Events | Exhibitions

Permanent Exhibition

The permanent exhibition Estevan Lodge: A Vacation Haven presents a selection of objects from the daily life of Elsie Reford and photographs taken by her husband, Robert Wilson Reford. This exhibition illustrates the history of the Villa and its occupants and allows visitors a glimpse into the lives they led, not only of the owners but also the servants, fishing guides and gardeners.

Temporary Exhibitions

D'émotions en paysage
Paintings by
Andrée Lévesque
Room Thérèse Beaulieu-Roy, Estevan Lodge
From June 5 to July 15, 2010
Opening of the exhibition June 5 at 2 pm.
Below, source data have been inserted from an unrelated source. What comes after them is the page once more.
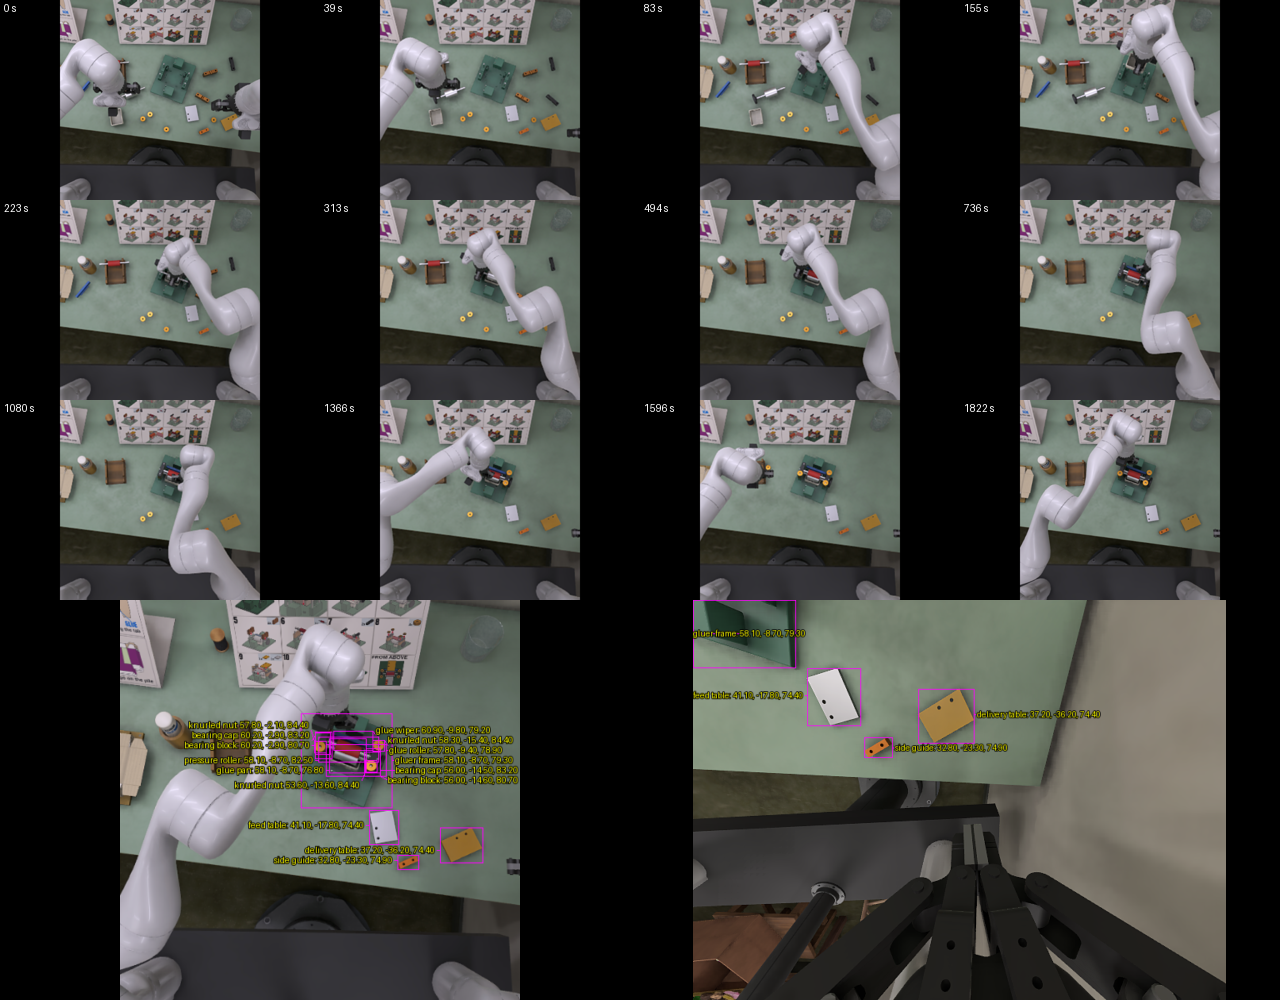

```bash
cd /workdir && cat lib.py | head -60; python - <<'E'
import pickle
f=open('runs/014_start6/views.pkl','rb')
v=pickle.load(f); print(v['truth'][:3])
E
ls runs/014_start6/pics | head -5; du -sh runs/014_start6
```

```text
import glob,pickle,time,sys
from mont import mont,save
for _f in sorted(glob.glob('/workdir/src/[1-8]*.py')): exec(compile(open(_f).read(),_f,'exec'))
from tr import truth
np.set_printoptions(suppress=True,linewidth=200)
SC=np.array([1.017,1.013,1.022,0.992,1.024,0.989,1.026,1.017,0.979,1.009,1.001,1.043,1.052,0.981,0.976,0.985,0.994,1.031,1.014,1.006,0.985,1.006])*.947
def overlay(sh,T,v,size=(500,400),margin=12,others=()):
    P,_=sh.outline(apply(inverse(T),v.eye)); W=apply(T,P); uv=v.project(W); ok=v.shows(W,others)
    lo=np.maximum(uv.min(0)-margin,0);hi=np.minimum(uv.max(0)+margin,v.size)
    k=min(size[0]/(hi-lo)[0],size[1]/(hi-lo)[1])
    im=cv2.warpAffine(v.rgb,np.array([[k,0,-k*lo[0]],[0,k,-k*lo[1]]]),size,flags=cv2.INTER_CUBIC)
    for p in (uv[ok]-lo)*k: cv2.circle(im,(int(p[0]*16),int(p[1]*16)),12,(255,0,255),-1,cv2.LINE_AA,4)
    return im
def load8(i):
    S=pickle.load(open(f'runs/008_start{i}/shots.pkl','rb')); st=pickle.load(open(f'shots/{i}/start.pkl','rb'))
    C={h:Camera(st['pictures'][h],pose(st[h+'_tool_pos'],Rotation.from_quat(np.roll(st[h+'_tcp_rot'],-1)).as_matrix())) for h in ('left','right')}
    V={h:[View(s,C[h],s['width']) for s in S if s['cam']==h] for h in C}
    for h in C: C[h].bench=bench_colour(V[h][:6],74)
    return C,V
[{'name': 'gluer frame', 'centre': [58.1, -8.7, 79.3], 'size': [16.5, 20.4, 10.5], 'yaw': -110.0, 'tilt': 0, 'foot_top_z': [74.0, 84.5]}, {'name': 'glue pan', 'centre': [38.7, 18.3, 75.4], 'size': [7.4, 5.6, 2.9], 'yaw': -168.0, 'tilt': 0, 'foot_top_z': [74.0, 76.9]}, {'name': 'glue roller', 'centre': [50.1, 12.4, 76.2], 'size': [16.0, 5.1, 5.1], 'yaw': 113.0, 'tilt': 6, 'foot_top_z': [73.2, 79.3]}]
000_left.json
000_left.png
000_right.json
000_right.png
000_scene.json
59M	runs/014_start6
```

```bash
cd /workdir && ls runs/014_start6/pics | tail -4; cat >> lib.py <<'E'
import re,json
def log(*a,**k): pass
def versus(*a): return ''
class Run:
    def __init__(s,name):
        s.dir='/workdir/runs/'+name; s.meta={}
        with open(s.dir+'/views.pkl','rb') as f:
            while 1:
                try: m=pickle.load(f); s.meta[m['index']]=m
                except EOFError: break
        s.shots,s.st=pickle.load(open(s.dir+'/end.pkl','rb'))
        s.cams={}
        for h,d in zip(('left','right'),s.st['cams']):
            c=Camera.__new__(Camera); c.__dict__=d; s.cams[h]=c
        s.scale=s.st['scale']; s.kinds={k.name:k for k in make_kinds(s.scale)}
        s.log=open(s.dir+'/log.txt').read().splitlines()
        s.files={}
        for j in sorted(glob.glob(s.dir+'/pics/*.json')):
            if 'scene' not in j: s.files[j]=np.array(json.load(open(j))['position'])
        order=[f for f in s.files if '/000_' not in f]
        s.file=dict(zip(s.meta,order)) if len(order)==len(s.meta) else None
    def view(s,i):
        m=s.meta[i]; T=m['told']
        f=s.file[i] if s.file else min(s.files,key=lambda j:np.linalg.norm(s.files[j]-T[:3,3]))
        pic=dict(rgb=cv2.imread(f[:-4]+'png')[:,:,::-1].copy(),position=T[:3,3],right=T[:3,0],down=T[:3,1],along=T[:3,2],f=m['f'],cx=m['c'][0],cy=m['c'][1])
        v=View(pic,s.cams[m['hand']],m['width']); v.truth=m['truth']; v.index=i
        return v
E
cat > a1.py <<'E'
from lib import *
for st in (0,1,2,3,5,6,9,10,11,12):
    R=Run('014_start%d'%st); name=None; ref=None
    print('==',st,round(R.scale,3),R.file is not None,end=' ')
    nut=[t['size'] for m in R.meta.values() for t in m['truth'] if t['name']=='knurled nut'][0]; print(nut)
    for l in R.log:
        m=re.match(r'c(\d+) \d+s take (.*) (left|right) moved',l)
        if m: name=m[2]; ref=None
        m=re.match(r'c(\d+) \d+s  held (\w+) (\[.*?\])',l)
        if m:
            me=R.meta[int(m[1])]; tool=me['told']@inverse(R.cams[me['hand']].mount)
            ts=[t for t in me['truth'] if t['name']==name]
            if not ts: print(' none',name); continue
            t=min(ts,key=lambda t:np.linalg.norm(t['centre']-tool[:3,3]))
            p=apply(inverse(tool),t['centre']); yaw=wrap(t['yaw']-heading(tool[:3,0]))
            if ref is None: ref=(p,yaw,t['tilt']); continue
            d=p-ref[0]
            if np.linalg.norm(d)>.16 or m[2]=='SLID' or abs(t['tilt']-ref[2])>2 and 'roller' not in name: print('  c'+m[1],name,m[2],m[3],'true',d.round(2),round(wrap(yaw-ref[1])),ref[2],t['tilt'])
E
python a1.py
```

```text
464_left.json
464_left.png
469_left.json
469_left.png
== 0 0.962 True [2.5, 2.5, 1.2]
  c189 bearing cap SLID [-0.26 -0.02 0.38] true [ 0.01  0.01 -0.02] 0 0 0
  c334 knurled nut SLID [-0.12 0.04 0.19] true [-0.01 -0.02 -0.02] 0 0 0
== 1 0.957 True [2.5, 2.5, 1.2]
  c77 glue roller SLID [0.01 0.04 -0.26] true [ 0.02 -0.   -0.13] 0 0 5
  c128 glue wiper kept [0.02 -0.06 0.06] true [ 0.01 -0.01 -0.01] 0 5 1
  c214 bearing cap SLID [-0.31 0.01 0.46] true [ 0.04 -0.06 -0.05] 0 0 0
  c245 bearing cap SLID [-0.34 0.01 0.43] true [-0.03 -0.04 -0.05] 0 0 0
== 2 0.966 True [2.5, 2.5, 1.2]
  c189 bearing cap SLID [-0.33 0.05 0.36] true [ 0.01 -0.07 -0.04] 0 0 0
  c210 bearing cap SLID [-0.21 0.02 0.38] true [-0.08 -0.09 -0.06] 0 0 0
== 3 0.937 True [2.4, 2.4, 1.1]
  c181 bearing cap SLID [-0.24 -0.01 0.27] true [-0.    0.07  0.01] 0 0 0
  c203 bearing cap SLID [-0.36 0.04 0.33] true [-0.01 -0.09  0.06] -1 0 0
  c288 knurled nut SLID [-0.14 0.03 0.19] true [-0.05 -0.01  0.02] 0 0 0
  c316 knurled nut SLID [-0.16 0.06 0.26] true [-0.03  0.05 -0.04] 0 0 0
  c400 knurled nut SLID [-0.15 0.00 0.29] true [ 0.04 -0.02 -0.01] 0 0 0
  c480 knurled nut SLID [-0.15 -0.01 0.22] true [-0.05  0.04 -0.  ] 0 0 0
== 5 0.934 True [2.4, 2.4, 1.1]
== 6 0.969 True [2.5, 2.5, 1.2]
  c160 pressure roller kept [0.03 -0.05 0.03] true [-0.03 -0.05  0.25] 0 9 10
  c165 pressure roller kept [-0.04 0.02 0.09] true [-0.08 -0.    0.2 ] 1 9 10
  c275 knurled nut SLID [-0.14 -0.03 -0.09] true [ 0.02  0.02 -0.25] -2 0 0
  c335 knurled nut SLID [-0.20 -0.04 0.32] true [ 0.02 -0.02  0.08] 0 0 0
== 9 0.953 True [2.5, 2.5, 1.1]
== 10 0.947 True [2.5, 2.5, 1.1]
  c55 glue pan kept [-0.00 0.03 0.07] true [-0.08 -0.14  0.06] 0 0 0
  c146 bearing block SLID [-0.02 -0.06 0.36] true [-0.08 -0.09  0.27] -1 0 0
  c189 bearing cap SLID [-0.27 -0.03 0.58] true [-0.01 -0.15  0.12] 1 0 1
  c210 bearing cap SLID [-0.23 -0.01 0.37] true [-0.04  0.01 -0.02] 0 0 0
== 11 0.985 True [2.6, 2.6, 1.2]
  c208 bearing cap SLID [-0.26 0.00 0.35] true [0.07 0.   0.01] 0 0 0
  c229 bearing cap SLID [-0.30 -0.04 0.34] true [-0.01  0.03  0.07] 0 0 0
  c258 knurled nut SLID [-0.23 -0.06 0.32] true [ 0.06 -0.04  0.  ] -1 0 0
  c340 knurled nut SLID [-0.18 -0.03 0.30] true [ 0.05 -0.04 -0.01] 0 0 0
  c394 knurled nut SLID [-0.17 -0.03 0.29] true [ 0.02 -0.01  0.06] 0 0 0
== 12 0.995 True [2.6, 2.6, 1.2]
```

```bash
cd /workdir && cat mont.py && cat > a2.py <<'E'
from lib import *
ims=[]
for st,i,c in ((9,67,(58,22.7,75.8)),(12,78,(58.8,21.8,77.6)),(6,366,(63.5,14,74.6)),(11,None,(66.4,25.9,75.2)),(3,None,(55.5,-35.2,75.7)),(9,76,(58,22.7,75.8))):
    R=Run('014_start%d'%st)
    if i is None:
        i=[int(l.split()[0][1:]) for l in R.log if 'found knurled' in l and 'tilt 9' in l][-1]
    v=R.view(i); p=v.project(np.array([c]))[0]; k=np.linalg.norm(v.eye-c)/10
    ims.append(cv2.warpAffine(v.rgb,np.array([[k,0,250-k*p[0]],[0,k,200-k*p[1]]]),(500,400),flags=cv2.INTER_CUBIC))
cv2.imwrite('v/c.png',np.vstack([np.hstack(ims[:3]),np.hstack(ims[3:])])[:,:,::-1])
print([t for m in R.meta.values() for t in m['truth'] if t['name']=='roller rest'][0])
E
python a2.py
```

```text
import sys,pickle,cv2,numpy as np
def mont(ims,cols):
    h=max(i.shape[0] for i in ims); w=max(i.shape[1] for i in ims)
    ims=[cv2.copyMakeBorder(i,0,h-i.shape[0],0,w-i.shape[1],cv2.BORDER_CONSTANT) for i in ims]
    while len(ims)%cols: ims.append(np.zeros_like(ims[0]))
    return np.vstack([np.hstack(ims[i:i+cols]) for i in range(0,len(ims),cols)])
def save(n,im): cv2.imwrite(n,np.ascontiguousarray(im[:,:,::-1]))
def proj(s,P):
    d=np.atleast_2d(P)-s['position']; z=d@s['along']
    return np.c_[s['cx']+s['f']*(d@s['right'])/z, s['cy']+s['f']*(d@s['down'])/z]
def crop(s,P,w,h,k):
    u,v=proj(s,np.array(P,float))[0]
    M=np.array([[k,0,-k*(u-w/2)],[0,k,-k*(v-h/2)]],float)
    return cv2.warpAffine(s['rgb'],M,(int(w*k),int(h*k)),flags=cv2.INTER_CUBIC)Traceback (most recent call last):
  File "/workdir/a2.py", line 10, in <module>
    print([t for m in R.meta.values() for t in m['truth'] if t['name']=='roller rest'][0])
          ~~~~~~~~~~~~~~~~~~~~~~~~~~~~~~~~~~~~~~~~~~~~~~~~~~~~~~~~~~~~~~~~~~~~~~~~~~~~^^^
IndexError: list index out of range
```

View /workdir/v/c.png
Showing the influence of New Expressionism and Fauvism, Andrée Lévesque presents trees with broad brush strokes. Their forms, vibrations and colours evoke the bright coloured Saris of India. With their graphic presentation, the large format canvasses of D'émotions en paysage provide the viewer with an invitation to connect emotionally to the works and their subject.



Elsie
Paintings by Janis Gillan and Rasa Pavilanis
Room Thérèse Beaulieu-Roy, Estevan Lodge
From July 17 to October 3, 2010

The exhibition will feature works by Métis-sur-Mer summer residents Janis Gillan and Rasa Pavilanis. They have been inspired by the life of Elsie Reford to create a series of paintings that will show the other facets of her life and times and her other interests, fi shing, horses, music and travel.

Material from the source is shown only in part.